Since sliding around on ice and snow can be a little bit intimidating for some people, we are here to take a little bit of the guesswork out of your new adventure. 

Tubing & sledding
If you are brand new to winter sports, Liberty Mountain Snowflex Centre on Candlers Mountain Road is a great place to get your feet wet (or should we say cold). The facility offers activities for winter sports enthusiasts all year long, including two Neveplast tubing runs. Neveplast is an artificial ski slope with a synthetic surface that’s slippery, just like real snow. 

According to Assistant Director Luke Baderman, tubing is their most popular wintertime activity. “It’s easy to grab your tube, ride up the conveyor belts and slide down. Tubing is also much less intimidating than skiing or snowboarding!” he says. 

There is also a designated sledding area at the Snowflex Centre that’s made with the patented Snowflex® material. It’s slippery but also provides some grip, allowing you to change directions and control how fast you go. 

You can take your tubing skills to the next level at Wintergreen Resort’s The Plunge, Virginia’s largest snow tubing park. Wintergreen is located about an hour north of Lynchburg in Nelson County, making it the closest ski resort to the Hill City and a day-trip option. According to, the Plunge has a total vertical drop that’s higher than a 10-story building. (You must sign a risk waiver.) 

Skiing & snowboarding 
Beginners can also learn the fundamental skills for skiing or snowboarding at the Snowflex Centre. 

“It’s great way to transition to real snow. If anything, it is a tad harder to ride on the Snowflex® material compared to real snow, so if you are able to ride comfortably here, then riding on actual snow will be much easier,” said Baderman. 

Lessons are highly recommended before you venture out on any slope, and all resorts in our region offer them. Aside from turning and stopping, you’ll also learn how to use ski lifts safely. 

“If we have a true never-ever, then we start with getting to know the equipment, then we move onto body mechanics and how our body can influence the snowboard or skis. Then we start sliding!” says Pierce Byrd, director of Wintergreen’s Snowsports School. “Once our students find balance while sliding, we start to turn our equipment to a stop. Teaching stopping is very important and necessary to ski or ride safely on the slopes.” 

According to Massanutten Resort’s “Beginner’s Snow Sports Guide,” when skiing/snowboarding you should wear: 

  • one pair of warm socks 
  • water-repellent ski pants, jacket and gloves 
  • thermal underwear and warm layers underneath (avoid cotton) 
  • winter hat 
  • goggles 
  • helmet 
  • lip balm/sunscreen 

Most ski resorts in our region can typically stay open through March, with the help of snowmaking capabilities. “In the Southeast, we have a winter-window from December to March for the best ski conditions,” Byrd said. 

Ice skating
Just down the mountain from Liberty Mountain Snowflex Centre is another local winter sport spot — Liberty University’s LaHaye Ice Center.
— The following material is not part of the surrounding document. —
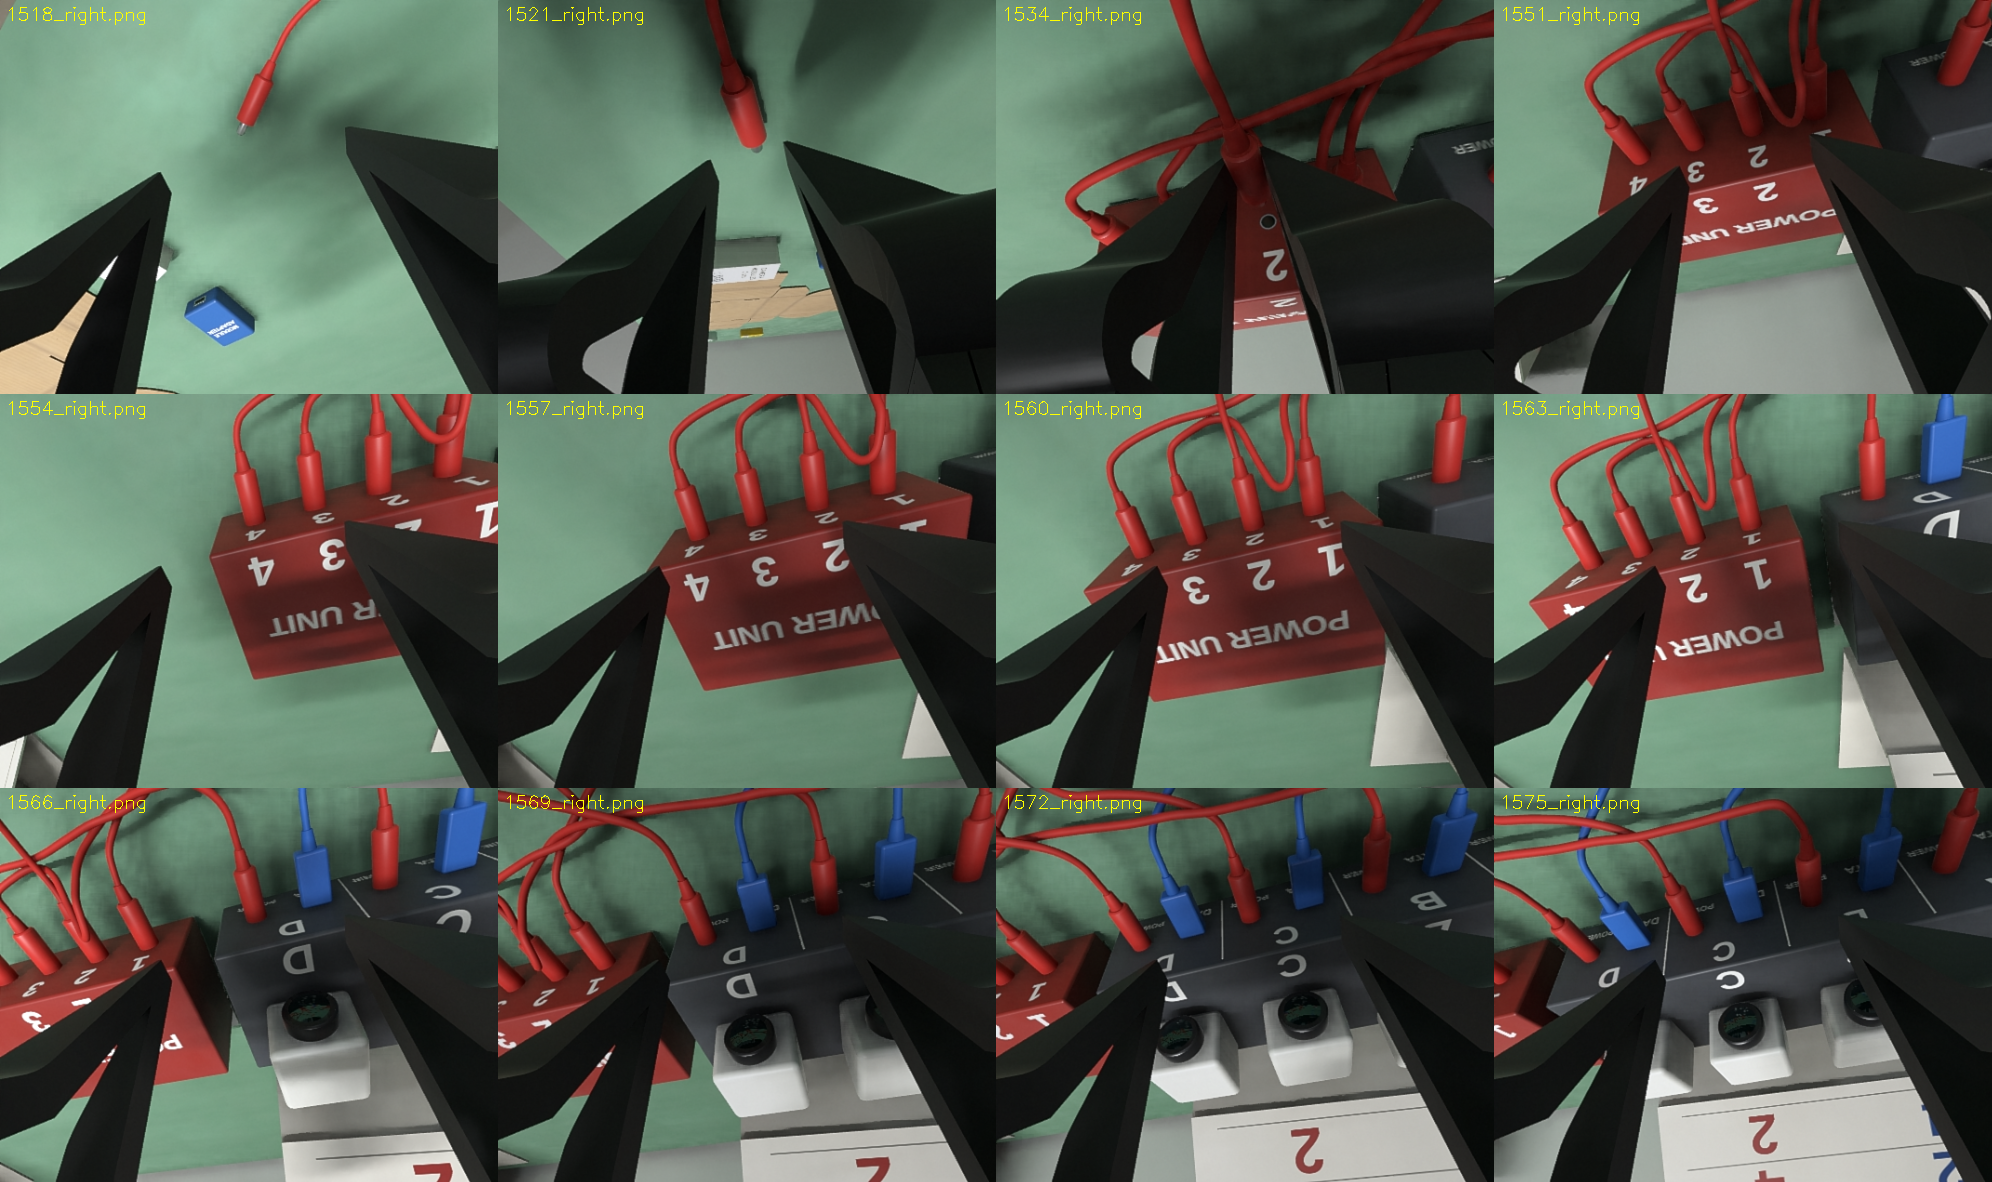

Instructor Hannah Pulley says you can learn how to ice skate at any age: “All you need is your confidence and a pair of skates!” she says. 

Pulley and other members from the LU synchronized and figure skating teams coach classes for adults 18+ through the Learn To Skate (LTS) program. 

“You will learn how to fall safely, stand up appropriately and understand how to maneuver your feet around the ice rink,” Pulley says. 

An eight-week LTS session is $90 a person and includes your skate rental. The spring classes are underway but check their website for the next session. 

When coming out to the ice rink, Pulley recommends wearing long pants, a long-sleeve shirt, jacket, gloves and long socks. She also says a helmet (something you would wear bike riding) is a good idea for new skaters.